De cette manière, Eusèbe interpelle vivement les croyants de chaque époque à propos de leur façon d'aborder les événements de l'histoire, et de l'Église en particulier. Il nous interpelle nous aussi : quelle est notre attitude à l'égard des événements de l'Église ? Est-ce l'attitude de celui qui s'y intéresse par simple curiosité, peut-être en recherchant à tout prix ce qui est sensationnel ou scandaleux ? Ou bien l'attitude pleine d'amour, et ouverte au mystère, de celui qui sait - par foi - pouvoir retrouver dans l'histoire de l'Église les signes de l'amour de Dieu et les grandes œuvres du salut qu'il a accomplies ? Si telle est notre attitude, nous ne pouvons que nous sentir encouragés à une réponse plus cohérente et généreuse, à un témoignage de vie plus chrétien pour laisser les signes de l'amour de Dieu également aux générations futures.

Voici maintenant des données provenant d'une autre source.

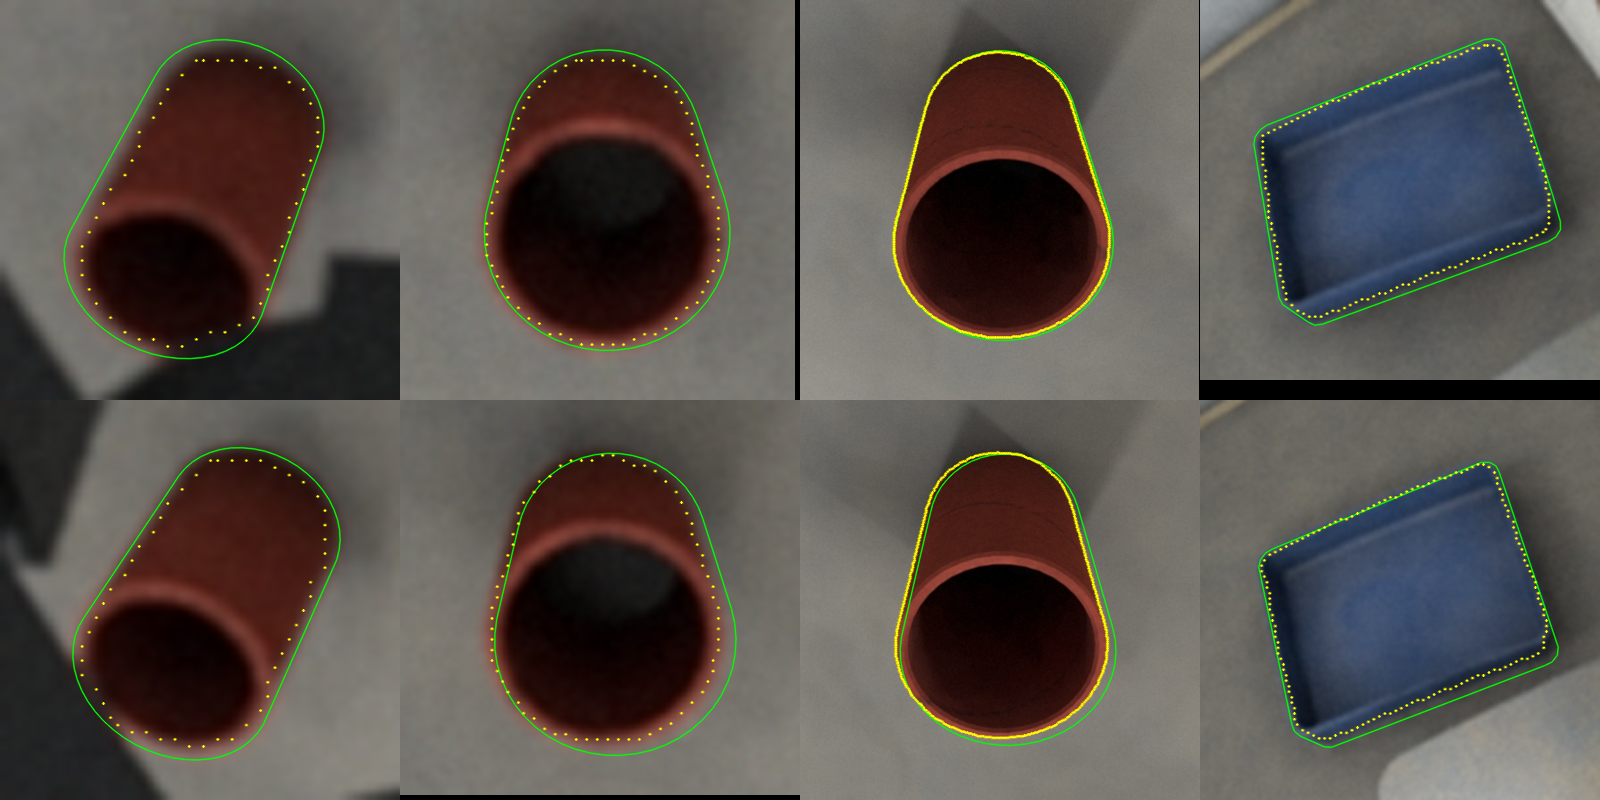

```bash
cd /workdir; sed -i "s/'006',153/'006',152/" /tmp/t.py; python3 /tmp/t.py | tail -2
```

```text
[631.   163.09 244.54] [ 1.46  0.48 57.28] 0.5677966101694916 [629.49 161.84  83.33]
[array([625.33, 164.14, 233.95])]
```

« Il y a un mystère », ne se lassait pas de répéter cet éminent expert des Pères de l'Église que fut le Cardinal Jean Daniélou : « Il y a un contenu caché dans l'histoire... Le mystère est celui des œuvres de Dieu, qui constituent dans le temps la réalité authentique, cachée derrière les apparences... Mais cette histoire que Dieu réalise pour l'homme, il ne la réalise pas sans lui. S'arrêter pour contempler les « grandes choses » de Dieu signifierait ne voir qu'un aspect des choses. Face à celles-ci se trouve la réponse des hommes » (Essai sur le mystère de l'histoire - Saggio sul mistero della storia, éd. it., Brescia 1963, p. 182). Après tant de siècles, aujourd'hui aussi Eusèbe de Césarée invite les croyants, il nous invite, à nous étonner, à contempler dans l'histoire les grandes œuvres de Dieu pour le salut des hommes. Et avec tout autant d'énergie, il nous invite à la conversion de notre vie. En effet, face à un Dieu qui nous a aimés de cette manière, nous ne pouvons pas rester inertes. L'instance propre à l'amour est que la vie tout entière doit être orientée vers l'imitation de l'Aimée. Faisons donc tout notre possible pour laisser dans notre vie une trace transparente de l'amour de Dieu.

Benoît XVI, Audience générale, 13 juin 2007.